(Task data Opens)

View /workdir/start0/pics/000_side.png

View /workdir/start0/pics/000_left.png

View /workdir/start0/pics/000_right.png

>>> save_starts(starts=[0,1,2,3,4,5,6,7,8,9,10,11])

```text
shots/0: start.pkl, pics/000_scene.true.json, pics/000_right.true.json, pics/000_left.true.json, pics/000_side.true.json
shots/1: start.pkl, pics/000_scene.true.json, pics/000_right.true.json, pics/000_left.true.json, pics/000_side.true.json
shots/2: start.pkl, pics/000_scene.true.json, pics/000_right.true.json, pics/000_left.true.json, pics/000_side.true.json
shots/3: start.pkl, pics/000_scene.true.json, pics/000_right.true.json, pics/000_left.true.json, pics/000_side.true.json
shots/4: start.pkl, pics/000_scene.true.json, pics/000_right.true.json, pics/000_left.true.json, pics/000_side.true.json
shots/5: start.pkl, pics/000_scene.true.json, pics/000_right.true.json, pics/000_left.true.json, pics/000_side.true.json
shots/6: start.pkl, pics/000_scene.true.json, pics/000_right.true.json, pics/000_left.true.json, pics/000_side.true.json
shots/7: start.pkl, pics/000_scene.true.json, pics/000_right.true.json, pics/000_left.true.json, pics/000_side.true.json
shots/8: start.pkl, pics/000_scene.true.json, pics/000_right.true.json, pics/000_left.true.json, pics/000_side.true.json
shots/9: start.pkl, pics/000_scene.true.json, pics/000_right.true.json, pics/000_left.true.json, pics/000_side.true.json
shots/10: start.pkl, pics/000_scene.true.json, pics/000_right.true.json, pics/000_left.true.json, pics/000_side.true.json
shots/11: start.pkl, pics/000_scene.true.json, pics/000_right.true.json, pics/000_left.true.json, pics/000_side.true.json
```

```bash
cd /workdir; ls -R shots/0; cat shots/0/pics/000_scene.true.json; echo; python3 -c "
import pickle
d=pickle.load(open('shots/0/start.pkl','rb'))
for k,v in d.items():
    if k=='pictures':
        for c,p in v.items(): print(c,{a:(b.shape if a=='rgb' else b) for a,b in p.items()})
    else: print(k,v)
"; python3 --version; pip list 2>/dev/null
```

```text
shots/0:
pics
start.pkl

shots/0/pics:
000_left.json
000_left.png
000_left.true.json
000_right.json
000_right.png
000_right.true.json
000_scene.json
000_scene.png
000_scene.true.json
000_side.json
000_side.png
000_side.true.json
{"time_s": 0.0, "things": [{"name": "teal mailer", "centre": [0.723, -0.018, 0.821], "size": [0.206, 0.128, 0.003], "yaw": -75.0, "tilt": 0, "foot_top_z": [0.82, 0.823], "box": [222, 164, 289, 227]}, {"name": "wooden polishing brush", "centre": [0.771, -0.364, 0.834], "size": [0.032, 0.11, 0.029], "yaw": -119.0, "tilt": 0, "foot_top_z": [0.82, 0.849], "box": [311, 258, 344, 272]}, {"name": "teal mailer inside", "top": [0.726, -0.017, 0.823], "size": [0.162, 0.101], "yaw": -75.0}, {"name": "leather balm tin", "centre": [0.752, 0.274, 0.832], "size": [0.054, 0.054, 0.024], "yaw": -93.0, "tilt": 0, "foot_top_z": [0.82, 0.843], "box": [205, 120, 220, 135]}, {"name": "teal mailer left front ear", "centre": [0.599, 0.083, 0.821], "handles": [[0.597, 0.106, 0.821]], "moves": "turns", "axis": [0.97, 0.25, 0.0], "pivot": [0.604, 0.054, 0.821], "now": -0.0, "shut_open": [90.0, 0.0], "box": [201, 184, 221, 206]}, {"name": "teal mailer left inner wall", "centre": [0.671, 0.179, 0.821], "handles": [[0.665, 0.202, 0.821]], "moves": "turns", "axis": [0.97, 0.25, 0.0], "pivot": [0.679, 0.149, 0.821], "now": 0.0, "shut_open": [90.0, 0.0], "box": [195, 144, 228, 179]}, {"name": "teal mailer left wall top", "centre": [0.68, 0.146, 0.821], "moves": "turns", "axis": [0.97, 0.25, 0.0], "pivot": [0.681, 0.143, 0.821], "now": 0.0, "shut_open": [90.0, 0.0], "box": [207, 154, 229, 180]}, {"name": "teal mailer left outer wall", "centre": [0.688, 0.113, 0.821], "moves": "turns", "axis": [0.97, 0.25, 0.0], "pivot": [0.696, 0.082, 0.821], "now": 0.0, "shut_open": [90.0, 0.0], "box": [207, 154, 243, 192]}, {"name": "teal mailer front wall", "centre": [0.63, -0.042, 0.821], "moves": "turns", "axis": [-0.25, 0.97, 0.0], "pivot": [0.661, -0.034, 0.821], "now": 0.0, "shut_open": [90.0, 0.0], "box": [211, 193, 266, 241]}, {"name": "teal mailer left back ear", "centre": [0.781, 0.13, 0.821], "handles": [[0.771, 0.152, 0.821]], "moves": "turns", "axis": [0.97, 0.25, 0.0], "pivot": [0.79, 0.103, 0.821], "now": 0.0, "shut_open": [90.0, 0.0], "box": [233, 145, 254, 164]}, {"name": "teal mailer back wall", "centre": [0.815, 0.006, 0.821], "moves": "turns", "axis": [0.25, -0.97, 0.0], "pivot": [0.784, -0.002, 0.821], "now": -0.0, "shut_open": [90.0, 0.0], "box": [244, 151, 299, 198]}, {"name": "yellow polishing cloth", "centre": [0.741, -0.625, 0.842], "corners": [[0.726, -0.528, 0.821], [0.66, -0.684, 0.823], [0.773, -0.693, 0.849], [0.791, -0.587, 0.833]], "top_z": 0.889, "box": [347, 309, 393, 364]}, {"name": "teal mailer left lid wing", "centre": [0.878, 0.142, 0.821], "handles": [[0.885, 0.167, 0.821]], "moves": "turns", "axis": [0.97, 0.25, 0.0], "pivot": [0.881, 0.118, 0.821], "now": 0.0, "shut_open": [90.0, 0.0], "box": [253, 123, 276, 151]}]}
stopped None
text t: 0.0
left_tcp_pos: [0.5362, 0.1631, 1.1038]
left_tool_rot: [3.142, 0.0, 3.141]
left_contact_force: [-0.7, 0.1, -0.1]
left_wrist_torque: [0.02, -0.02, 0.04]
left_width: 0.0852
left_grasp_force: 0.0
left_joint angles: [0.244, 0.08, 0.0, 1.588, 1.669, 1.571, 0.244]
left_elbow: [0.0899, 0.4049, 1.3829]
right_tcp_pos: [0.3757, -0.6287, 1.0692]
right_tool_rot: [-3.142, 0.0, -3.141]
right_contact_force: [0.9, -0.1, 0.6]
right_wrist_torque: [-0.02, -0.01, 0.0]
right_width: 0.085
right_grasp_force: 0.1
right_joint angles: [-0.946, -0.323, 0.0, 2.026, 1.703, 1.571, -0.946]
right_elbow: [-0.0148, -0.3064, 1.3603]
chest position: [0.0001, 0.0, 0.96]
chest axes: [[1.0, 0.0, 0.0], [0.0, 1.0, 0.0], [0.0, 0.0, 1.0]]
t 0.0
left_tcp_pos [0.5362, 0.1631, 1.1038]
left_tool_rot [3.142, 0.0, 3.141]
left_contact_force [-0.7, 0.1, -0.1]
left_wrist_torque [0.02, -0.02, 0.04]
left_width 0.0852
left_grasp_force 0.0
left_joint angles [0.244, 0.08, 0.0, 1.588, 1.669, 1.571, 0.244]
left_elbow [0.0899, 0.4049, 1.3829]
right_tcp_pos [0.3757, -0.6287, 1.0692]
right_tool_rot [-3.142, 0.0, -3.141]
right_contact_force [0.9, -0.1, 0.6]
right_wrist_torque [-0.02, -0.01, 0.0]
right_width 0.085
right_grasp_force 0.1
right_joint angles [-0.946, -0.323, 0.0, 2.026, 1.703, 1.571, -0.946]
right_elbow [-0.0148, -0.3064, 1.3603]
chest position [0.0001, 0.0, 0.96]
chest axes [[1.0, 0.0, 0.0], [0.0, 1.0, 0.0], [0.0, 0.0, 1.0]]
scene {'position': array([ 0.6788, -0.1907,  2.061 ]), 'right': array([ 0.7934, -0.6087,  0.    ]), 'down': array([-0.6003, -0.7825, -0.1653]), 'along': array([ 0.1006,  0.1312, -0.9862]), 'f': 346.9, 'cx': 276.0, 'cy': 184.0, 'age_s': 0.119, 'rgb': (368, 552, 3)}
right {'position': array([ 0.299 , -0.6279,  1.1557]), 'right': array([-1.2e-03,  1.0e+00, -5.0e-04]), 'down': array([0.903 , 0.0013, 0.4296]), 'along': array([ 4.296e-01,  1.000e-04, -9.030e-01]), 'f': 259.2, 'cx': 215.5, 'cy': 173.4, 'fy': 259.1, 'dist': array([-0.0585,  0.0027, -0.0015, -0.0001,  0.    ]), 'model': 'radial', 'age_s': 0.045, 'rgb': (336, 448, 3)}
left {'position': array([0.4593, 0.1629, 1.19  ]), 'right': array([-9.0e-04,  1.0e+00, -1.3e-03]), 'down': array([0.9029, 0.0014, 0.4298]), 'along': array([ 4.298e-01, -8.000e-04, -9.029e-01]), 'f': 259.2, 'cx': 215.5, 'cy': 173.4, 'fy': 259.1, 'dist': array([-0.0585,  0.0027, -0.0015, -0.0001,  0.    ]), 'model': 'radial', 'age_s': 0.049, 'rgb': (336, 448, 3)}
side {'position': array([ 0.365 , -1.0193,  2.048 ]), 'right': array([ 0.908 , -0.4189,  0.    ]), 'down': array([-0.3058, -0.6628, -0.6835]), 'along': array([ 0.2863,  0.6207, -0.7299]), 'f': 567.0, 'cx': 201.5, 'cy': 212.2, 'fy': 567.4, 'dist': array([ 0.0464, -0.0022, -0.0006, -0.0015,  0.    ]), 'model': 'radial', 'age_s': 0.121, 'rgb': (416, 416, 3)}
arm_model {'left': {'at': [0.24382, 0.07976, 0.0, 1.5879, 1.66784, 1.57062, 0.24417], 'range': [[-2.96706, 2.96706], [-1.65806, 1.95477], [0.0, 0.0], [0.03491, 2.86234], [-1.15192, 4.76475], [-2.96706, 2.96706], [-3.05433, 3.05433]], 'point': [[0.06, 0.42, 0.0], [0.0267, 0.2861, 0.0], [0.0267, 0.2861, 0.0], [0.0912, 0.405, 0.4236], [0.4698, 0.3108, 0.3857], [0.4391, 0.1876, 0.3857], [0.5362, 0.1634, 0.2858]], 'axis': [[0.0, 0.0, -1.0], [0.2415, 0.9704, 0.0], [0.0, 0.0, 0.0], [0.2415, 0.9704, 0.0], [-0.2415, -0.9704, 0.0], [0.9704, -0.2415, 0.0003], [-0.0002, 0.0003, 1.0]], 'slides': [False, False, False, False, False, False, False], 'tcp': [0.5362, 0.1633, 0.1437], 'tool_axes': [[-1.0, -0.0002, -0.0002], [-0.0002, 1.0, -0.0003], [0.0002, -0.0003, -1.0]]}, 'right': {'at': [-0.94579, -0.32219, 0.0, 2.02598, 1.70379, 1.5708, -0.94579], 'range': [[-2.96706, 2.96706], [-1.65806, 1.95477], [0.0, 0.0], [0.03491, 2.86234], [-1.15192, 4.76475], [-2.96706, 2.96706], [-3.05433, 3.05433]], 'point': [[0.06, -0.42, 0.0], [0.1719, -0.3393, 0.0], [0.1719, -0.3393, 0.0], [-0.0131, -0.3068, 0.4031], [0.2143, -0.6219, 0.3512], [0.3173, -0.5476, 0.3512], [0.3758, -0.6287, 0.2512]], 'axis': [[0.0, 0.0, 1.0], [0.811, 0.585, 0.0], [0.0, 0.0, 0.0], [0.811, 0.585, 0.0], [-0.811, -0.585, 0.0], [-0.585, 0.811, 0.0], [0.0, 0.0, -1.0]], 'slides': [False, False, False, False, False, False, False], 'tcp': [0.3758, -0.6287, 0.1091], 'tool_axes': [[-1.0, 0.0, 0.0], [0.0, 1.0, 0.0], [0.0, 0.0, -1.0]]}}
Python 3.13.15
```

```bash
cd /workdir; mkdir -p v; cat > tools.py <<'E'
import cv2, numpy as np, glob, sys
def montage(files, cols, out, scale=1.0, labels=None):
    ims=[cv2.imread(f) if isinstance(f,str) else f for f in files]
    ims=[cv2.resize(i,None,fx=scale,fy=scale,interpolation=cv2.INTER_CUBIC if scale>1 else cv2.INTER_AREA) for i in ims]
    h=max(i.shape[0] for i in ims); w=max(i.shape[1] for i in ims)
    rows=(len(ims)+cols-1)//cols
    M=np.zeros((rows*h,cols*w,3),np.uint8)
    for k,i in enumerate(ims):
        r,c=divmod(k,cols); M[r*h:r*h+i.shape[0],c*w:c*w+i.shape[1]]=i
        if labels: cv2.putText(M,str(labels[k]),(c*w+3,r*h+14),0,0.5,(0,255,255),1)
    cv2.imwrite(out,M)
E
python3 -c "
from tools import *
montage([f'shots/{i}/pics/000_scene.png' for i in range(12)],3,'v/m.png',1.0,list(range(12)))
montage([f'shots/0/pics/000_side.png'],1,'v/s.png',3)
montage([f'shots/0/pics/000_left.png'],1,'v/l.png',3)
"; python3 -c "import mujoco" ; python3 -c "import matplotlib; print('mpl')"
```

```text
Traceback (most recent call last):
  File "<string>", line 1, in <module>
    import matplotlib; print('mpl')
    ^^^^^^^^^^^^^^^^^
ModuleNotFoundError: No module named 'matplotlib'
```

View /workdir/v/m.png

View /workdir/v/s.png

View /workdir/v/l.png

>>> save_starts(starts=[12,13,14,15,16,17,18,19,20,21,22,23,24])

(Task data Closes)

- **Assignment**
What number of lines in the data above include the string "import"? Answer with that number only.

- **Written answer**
5